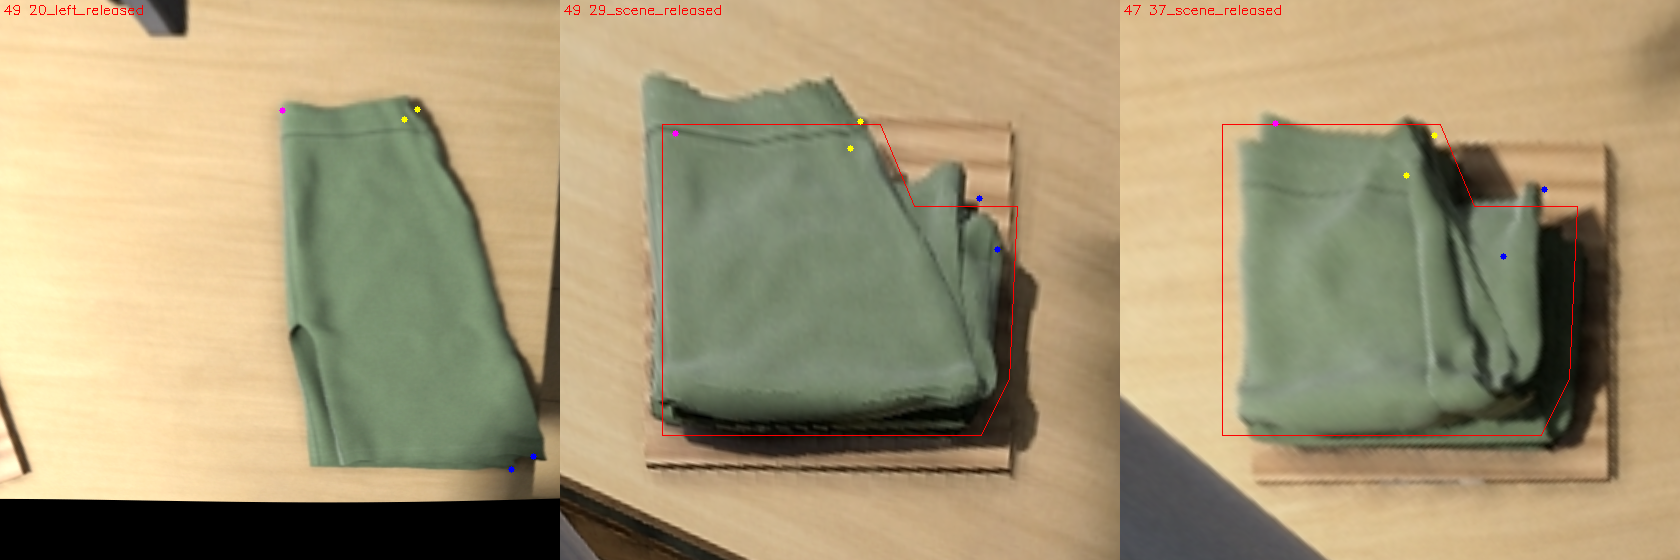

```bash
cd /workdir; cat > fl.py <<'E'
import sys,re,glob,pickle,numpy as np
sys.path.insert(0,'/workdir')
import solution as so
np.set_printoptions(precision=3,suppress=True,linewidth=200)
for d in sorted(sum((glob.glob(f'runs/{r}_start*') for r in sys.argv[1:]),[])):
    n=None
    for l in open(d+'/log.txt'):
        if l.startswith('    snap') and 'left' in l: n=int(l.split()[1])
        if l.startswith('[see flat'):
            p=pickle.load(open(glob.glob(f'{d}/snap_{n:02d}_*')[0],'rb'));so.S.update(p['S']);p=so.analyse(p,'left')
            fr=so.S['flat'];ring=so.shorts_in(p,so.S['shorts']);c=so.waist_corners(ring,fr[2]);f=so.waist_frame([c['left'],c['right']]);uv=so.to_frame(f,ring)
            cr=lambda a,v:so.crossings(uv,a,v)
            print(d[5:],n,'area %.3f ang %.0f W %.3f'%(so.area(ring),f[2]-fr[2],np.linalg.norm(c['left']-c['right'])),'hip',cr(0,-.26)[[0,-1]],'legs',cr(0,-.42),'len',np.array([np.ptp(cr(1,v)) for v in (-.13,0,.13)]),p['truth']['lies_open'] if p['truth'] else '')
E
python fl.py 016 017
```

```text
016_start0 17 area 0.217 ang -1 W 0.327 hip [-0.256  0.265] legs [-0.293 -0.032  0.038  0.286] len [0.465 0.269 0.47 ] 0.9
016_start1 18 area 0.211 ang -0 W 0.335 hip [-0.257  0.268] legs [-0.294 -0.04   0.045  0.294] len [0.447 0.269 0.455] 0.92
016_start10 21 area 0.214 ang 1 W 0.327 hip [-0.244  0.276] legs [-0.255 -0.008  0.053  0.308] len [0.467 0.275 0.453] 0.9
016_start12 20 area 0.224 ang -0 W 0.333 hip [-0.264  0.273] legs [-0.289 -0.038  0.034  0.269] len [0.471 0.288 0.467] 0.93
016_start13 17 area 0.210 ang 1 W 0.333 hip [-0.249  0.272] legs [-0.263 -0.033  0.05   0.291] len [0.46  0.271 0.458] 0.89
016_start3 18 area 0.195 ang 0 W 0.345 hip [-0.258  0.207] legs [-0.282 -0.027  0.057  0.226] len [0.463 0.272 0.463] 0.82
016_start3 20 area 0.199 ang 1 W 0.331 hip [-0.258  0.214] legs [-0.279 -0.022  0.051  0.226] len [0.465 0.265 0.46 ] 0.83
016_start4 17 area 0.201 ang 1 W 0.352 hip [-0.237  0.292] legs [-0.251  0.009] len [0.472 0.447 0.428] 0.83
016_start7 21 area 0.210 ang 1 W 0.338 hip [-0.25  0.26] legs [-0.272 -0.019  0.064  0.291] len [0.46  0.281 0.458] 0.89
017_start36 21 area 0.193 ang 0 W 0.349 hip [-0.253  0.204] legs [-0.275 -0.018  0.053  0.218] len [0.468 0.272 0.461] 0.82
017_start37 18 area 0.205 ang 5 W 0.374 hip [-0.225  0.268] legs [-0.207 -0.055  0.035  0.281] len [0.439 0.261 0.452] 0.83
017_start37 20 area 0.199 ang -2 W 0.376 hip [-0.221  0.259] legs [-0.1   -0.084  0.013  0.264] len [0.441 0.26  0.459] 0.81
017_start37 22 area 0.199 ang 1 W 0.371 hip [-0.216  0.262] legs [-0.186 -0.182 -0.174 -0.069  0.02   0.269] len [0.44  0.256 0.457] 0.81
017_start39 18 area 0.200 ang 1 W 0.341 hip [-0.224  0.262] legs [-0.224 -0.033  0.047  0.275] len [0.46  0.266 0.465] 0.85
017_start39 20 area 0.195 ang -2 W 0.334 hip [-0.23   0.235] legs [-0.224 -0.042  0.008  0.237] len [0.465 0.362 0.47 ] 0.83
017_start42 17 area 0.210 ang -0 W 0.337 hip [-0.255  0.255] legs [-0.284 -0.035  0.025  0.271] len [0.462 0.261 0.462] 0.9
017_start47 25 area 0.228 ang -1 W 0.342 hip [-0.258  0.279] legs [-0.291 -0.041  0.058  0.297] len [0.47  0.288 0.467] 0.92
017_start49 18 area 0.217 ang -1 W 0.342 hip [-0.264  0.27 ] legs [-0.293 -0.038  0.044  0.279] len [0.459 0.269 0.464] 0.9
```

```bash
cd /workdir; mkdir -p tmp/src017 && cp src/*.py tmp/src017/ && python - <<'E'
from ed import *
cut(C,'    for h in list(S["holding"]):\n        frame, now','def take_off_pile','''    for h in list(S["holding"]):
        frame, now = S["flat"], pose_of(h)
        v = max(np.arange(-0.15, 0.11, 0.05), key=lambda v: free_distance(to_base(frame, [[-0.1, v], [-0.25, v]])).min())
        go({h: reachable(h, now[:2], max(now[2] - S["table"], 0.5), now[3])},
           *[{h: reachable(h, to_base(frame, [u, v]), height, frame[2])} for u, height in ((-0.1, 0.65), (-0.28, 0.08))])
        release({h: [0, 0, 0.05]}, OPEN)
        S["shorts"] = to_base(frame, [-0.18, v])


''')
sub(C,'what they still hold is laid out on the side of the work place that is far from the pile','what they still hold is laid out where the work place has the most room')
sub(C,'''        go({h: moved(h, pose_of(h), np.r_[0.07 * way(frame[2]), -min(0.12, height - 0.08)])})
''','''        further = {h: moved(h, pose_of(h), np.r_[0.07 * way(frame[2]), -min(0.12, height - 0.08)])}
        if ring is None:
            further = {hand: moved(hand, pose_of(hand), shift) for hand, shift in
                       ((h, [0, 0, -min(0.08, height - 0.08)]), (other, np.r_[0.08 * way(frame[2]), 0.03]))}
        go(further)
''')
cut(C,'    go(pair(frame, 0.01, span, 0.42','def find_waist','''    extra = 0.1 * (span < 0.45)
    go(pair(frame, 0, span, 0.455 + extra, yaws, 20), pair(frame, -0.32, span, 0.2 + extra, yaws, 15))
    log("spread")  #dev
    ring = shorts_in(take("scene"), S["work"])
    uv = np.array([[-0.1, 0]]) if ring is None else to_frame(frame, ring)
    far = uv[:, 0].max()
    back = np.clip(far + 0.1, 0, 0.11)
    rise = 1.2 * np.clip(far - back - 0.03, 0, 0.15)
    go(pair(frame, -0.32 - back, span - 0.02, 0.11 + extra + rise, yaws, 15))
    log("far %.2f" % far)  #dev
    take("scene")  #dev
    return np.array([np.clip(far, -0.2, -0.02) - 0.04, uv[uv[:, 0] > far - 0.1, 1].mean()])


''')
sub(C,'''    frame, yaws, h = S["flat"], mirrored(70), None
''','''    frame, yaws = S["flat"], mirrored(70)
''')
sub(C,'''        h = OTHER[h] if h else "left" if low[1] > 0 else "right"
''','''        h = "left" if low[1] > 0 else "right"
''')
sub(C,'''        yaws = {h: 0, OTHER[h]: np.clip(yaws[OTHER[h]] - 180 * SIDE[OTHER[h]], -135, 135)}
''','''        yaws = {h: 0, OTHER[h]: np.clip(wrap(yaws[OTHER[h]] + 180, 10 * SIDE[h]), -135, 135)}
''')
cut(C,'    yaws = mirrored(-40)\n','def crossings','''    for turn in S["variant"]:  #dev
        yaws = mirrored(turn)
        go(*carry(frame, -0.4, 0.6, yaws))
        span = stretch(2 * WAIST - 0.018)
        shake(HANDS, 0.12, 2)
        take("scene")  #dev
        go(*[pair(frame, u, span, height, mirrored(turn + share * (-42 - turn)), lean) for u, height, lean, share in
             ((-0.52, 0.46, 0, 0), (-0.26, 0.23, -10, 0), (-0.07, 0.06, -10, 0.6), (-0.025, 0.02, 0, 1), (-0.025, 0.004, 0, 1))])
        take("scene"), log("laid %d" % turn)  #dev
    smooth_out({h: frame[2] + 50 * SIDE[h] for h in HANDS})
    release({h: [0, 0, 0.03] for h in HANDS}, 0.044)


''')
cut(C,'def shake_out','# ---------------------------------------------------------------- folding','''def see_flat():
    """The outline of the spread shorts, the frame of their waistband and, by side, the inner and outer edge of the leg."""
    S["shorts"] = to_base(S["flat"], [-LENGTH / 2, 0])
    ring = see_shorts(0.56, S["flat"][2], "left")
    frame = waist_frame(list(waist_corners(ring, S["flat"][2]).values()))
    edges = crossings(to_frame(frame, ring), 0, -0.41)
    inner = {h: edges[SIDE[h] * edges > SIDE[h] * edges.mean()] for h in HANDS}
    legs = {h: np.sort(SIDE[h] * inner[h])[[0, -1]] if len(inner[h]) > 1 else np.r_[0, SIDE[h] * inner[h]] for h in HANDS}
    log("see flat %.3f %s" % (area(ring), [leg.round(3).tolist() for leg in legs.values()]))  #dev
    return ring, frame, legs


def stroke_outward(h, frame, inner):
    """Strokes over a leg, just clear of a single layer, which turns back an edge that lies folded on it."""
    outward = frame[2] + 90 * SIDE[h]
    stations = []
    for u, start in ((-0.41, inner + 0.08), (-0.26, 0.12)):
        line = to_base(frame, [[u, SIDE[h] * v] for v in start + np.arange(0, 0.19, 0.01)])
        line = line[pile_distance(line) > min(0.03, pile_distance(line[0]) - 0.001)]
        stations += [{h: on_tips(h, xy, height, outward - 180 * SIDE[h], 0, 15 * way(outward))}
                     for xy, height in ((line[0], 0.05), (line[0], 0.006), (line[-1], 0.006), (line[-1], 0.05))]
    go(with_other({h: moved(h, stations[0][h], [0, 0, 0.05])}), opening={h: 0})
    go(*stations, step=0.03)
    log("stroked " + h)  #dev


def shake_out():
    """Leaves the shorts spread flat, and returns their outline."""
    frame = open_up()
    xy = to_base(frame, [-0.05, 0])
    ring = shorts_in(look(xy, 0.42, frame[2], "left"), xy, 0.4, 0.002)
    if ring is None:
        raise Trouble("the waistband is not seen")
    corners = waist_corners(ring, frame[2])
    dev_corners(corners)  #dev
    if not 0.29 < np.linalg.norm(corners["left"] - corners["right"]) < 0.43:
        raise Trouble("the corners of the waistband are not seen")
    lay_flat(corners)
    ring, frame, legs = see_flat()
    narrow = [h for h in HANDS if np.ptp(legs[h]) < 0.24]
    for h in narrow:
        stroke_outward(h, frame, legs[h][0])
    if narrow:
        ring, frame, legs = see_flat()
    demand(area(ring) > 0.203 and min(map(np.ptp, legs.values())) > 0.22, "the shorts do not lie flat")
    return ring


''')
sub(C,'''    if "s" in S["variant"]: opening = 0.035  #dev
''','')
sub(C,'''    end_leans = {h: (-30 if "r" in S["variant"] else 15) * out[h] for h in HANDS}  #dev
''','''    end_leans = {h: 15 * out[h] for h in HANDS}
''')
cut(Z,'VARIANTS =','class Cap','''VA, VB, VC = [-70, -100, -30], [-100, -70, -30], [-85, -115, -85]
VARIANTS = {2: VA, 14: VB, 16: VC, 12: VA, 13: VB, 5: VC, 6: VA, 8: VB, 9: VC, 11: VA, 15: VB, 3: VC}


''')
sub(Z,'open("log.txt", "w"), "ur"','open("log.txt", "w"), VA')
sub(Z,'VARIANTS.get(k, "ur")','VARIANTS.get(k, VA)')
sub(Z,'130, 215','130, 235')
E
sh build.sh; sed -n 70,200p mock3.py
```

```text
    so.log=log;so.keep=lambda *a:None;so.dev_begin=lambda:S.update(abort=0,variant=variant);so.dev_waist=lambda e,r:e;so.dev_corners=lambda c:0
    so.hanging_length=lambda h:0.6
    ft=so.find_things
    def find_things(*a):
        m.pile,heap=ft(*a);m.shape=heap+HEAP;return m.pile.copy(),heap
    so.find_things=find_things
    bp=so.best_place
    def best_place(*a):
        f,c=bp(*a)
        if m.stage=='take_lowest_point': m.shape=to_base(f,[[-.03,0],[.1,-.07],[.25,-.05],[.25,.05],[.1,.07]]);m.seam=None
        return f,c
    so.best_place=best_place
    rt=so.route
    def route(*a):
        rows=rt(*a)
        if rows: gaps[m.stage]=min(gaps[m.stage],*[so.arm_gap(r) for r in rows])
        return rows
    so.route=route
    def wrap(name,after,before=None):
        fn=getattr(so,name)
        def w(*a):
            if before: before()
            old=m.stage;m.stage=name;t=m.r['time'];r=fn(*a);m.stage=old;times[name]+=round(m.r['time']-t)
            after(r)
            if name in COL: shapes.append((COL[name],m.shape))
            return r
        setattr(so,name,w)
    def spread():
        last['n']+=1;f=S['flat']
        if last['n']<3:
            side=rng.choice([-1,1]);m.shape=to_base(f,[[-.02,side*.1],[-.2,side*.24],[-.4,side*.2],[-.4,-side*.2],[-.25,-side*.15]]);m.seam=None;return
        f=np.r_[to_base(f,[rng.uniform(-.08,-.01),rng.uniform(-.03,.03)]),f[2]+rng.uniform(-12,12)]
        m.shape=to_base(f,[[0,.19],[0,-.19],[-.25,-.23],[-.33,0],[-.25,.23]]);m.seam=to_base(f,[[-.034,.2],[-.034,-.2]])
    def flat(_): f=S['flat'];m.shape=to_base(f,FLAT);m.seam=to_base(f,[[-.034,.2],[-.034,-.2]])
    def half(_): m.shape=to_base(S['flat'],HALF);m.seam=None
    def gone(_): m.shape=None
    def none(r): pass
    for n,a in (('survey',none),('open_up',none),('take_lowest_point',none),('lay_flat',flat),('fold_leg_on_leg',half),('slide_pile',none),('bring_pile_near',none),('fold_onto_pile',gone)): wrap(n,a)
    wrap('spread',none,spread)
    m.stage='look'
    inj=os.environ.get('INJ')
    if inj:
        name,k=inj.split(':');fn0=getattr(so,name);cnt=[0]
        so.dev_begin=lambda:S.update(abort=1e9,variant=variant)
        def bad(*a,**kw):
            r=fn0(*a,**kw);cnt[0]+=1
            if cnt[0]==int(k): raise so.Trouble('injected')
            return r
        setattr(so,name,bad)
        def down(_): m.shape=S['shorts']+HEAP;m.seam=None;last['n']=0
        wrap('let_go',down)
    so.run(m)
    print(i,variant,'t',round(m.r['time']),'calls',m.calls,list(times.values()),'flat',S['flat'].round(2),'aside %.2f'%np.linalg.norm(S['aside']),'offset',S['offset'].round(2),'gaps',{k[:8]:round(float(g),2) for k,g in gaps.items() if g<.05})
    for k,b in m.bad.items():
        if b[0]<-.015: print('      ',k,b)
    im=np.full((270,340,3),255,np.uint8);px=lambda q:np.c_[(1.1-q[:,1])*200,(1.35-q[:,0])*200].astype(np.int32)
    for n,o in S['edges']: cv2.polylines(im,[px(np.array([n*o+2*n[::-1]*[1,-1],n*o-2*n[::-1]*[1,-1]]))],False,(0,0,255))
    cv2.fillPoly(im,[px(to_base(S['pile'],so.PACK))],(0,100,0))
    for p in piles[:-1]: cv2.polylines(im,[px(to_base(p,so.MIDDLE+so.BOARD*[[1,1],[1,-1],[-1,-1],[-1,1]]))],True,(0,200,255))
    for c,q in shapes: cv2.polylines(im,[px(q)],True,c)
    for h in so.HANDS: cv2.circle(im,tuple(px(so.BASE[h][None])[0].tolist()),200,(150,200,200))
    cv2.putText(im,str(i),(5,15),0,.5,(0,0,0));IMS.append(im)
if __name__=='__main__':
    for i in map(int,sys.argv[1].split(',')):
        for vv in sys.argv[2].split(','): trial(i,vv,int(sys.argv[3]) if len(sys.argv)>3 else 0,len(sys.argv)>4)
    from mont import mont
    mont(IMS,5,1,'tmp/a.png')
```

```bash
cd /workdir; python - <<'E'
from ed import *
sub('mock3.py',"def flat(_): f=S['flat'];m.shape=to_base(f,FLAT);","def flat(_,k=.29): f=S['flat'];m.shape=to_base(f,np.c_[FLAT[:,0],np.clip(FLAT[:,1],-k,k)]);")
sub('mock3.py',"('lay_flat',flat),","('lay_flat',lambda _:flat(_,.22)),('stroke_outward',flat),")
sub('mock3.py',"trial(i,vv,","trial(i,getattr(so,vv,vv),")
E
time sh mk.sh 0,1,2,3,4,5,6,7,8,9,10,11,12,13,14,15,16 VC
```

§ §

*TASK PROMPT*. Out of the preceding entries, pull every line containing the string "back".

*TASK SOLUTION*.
    back = np.clip(far + 0.1, 0, 0.11)
    rise = 1.2 * np.clip(far - back - 0.03, 0, 0.15)
    go(pair(frame, -0.32 - back, span - 0.02, 0.11 + extra + rise, yaws, 15))
    """Strokes over a leg, just clear of a single layer, which turns back an edge that lies folded on it."""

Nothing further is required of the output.